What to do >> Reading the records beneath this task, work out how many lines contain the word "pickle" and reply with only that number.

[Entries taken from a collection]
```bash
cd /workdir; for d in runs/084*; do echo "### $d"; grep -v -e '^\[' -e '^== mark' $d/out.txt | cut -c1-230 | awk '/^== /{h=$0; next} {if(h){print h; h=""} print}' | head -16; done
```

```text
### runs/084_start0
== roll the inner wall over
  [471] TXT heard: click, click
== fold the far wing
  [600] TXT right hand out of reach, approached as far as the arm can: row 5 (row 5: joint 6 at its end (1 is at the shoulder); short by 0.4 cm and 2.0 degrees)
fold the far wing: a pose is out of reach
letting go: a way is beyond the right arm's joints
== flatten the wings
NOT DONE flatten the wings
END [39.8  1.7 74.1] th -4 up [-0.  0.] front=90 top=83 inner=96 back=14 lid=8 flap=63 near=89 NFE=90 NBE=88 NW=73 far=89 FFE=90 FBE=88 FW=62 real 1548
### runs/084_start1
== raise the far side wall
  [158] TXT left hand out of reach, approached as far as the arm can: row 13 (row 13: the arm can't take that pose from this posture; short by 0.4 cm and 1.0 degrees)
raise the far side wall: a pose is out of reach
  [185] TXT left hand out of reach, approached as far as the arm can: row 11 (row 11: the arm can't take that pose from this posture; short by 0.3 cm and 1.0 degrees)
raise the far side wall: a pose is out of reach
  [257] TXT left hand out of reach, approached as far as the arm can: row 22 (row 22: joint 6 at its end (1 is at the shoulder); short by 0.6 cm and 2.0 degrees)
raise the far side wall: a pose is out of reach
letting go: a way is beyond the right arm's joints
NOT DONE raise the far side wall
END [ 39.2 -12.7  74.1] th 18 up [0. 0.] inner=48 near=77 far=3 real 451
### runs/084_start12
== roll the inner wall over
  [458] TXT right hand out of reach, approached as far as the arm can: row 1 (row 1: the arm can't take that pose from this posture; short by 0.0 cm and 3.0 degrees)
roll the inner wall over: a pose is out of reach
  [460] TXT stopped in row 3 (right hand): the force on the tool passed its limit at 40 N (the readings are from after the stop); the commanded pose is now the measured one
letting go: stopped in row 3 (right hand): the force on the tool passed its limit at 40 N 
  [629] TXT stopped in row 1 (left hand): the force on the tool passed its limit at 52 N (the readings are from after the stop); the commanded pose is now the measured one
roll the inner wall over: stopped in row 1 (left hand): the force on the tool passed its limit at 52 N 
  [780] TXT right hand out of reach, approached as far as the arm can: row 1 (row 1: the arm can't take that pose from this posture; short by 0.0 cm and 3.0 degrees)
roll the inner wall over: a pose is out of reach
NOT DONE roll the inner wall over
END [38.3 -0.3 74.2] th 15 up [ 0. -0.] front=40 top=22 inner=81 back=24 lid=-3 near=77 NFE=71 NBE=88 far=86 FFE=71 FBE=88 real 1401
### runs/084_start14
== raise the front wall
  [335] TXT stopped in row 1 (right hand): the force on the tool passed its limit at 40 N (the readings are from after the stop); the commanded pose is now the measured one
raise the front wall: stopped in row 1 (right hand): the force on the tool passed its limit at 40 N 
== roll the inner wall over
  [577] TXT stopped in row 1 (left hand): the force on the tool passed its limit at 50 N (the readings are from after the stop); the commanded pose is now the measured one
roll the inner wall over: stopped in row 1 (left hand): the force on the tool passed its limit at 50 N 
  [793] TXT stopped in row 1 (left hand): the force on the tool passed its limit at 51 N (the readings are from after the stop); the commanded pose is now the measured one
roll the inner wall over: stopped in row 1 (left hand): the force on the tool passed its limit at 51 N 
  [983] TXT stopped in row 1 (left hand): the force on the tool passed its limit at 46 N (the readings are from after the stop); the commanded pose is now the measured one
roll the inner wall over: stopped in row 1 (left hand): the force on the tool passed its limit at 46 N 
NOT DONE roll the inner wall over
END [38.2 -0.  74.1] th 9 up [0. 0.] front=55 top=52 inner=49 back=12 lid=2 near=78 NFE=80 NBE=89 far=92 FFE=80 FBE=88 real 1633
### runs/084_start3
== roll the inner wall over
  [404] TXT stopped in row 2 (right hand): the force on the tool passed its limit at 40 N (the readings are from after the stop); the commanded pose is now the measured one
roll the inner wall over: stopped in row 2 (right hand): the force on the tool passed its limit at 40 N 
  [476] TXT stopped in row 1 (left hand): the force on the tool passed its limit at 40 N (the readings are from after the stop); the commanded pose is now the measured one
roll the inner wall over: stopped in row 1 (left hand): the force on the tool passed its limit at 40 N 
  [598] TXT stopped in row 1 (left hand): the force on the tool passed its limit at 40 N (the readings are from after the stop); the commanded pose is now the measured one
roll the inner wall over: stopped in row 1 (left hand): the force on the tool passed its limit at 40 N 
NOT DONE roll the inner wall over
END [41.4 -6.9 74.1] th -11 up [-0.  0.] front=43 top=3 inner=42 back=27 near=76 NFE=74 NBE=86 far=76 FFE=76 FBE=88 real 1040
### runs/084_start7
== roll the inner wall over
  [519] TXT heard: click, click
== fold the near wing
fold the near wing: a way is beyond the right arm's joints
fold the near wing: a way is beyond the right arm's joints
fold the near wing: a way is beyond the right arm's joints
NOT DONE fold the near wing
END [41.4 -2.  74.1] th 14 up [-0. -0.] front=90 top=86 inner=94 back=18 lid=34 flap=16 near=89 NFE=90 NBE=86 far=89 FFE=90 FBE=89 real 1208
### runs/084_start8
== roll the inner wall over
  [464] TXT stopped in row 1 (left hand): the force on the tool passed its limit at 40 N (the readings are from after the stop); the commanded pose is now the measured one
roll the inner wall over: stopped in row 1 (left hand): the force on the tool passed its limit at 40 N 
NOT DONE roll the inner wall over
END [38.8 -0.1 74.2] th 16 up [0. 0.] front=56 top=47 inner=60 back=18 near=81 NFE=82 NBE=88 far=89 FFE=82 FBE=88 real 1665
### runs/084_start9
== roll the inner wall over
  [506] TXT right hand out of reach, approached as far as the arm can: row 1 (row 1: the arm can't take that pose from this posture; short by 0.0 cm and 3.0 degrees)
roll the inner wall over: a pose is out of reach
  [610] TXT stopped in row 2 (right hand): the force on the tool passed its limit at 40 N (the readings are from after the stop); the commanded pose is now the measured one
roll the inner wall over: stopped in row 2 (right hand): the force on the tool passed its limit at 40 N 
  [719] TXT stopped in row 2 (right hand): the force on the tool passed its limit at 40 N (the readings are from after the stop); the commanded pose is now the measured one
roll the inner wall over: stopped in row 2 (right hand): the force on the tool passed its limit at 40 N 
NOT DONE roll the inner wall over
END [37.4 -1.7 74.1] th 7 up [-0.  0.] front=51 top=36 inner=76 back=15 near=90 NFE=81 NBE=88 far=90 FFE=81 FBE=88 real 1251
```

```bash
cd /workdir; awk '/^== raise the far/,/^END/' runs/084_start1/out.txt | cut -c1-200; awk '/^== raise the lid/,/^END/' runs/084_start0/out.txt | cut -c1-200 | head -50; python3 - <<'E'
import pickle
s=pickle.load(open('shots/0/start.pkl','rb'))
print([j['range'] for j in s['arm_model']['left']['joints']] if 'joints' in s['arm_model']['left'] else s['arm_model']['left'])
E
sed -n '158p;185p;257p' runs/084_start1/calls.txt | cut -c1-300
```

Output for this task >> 2